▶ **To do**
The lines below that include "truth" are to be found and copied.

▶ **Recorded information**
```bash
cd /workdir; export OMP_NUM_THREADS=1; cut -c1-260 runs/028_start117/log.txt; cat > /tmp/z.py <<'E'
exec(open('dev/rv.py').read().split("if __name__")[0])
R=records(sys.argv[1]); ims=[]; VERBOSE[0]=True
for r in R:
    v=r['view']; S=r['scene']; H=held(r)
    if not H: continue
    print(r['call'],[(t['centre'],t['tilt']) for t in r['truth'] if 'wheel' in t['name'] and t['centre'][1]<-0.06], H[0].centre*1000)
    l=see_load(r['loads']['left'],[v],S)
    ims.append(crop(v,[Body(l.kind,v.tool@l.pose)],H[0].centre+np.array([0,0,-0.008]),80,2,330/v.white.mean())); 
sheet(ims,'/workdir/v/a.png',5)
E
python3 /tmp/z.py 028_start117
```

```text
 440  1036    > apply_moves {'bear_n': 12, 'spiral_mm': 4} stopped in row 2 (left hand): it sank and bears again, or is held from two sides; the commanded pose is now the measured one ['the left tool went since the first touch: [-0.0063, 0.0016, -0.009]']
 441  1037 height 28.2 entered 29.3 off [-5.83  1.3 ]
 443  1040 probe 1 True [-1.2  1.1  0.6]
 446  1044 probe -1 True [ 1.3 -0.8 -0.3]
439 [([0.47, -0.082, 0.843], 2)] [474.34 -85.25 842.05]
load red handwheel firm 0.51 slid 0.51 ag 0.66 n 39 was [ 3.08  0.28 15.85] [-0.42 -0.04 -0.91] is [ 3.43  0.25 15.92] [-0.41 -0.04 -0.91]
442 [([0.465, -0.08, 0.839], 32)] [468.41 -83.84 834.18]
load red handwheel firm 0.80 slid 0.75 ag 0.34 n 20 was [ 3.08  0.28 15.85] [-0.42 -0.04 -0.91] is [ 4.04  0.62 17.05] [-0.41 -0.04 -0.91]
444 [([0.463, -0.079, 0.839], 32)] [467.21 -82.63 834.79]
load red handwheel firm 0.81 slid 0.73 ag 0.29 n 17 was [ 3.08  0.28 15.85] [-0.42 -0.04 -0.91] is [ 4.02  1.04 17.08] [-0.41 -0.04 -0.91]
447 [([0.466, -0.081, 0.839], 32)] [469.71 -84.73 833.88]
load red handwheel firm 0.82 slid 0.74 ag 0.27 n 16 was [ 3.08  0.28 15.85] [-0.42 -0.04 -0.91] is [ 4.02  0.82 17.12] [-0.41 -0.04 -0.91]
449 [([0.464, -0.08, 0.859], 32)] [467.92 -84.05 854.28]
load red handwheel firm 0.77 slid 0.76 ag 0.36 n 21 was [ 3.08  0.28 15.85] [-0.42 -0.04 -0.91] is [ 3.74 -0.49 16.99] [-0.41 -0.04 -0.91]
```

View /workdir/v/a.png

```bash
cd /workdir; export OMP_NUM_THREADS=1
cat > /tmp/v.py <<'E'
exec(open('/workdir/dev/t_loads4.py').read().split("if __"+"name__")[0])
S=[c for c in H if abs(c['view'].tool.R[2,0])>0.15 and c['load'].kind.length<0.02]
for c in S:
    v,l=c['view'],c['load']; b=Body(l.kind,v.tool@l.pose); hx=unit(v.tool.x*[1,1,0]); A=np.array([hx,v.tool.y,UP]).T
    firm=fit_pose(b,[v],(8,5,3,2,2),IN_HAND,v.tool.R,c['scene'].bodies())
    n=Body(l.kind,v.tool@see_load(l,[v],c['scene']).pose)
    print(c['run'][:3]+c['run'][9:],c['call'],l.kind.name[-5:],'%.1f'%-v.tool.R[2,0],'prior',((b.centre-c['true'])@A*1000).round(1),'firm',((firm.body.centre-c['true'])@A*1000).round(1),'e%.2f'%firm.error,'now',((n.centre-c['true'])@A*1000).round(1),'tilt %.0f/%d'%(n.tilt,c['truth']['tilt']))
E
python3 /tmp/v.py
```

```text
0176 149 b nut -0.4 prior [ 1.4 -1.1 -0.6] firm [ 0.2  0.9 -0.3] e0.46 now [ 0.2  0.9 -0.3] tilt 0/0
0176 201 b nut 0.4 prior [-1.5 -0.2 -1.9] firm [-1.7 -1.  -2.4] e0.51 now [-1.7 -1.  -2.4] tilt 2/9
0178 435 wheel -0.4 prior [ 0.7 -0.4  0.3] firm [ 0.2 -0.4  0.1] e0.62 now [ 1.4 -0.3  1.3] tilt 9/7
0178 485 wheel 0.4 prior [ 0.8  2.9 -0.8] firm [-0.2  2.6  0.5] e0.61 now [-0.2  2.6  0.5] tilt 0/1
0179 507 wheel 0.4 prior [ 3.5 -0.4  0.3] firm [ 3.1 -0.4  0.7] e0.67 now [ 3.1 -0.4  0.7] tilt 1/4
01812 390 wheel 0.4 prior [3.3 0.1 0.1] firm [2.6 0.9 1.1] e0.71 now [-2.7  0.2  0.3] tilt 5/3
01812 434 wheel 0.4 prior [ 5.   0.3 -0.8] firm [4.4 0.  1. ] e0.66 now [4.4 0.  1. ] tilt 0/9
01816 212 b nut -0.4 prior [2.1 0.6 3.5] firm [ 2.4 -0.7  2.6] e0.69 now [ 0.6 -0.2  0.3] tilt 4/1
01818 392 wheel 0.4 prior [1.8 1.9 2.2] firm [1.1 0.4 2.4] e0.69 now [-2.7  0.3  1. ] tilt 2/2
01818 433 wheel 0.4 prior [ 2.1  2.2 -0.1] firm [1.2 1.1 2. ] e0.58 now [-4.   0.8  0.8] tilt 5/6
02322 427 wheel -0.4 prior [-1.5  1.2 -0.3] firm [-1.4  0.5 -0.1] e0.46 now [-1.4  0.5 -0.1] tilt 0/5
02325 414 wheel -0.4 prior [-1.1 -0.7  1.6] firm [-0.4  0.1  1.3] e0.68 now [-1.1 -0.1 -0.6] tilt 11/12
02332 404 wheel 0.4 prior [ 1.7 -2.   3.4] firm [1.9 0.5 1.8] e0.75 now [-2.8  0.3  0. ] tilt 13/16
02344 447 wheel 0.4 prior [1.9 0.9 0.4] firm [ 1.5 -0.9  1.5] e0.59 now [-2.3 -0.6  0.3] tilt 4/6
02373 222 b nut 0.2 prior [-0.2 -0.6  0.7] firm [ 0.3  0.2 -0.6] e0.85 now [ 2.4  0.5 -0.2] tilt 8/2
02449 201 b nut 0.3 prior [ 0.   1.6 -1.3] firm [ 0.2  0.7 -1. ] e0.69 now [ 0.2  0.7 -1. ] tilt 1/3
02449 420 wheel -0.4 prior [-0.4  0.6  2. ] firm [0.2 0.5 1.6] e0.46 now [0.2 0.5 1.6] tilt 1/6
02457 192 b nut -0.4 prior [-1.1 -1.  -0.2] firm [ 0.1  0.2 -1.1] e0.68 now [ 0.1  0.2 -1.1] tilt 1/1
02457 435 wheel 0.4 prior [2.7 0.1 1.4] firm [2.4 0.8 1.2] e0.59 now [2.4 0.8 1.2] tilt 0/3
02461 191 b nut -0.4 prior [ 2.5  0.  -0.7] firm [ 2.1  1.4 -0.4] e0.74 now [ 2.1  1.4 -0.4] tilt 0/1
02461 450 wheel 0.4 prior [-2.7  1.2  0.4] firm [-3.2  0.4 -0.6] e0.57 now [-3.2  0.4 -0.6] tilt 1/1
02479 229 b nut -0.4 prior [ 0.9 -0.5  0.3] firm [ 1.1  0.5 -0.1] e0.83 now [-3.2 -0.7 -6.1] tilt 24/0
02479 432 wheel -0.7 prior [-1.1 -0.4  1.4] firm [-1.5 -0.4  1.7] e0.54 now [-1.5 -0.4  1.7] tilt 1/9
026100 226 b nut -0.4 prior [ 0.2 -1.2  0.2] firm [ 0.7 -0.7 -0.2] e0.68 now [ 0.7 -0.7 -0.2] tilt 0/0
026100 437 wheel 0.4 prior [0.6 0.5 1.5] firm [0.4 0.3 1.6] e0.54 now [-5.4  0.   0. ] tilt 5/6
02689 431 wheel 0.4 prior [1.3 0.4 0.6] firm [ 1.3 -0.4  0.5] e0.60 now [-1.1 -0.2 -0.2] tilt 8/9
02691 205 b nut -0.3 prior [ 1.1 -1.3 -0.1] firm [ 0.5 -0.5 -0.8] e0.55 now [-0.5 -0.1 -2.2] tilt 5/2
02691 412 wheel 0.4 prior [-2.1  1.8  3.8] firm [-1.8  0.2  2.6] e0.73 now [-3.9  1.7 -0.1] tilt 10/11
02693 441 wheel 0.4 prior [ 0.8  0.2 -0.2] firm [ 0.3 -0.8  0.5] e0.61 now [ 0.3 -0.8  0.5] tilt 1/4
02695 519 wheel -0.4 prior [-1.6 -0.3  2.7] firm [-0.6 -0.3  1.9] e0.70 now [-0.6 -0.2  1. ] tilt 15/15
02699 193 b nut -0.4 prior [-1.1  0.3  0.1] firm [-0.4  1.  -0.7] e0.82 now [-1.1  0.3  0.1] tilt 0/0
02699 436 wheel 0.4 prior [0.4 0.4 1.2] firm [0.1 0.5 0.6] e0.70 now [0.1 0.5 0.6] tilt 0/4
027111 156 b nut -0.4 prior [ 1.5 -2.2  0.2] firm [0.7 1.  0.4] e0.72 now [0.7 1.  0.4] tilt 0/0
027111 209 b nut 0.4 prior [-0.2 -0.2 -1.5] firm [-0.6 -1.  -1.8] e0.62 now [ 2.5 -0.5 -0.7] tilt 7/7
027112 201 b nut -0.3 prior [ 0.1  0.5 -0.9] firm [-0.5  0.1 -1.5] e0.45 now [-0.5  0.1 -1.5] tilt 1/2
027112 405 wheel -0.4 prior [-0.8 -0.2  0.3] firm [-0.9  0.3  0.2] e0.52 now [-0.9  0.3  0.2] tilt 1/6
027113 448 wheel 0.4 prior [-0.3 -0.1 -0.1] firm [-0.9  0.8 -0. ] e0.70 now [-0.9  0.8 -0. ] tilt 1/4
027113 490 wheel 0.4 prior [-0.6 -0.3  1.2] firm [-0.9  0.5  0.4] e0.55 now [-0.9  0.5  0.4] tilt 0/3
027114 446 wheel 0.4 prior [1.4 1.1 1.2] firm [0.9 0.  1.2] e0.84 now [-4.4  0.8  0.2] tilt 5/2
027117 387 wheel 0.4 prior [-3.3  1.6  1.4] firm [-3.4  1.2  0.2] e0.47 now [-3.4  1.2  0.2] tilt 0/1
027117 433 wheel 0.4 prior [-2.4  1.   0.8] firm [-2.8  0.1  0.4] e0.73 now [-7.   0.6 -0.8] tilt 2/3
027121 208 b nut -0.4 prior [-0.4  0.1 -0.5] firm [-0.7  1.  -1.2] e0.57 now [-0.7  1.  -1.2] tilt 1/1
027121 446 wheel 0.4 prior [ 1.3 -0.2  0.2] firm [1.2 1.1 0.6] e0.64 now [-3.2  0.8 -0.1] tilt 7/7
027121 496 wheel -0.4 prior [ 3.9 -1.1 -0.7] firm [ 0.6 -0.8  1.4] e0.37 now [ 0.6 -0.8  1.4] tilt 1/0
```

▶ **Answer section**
    print(r['call'],[(t['centre'],t['tilt']) for t in r['truth'] if 'wheel' in t['name'] and t['centre'][1]<-0.06], H[0].centre*1000)
    print(c['run'][:3]+c['run'][9:],c['call'],l.kind.name[-5:],'%.1f'%-v.tool.R[2,0],'prior',((b.centre-c['true'])@A*1000).round(1),'firm',((firm.body.centre-c['true'])@A*1000).round(1),'e%.2f'%firm.error,'now',((n.centre-c['true'])@A*1000).round(1),'tilt %.0f/%d'%(n.tilt,c['truth']['tilt']))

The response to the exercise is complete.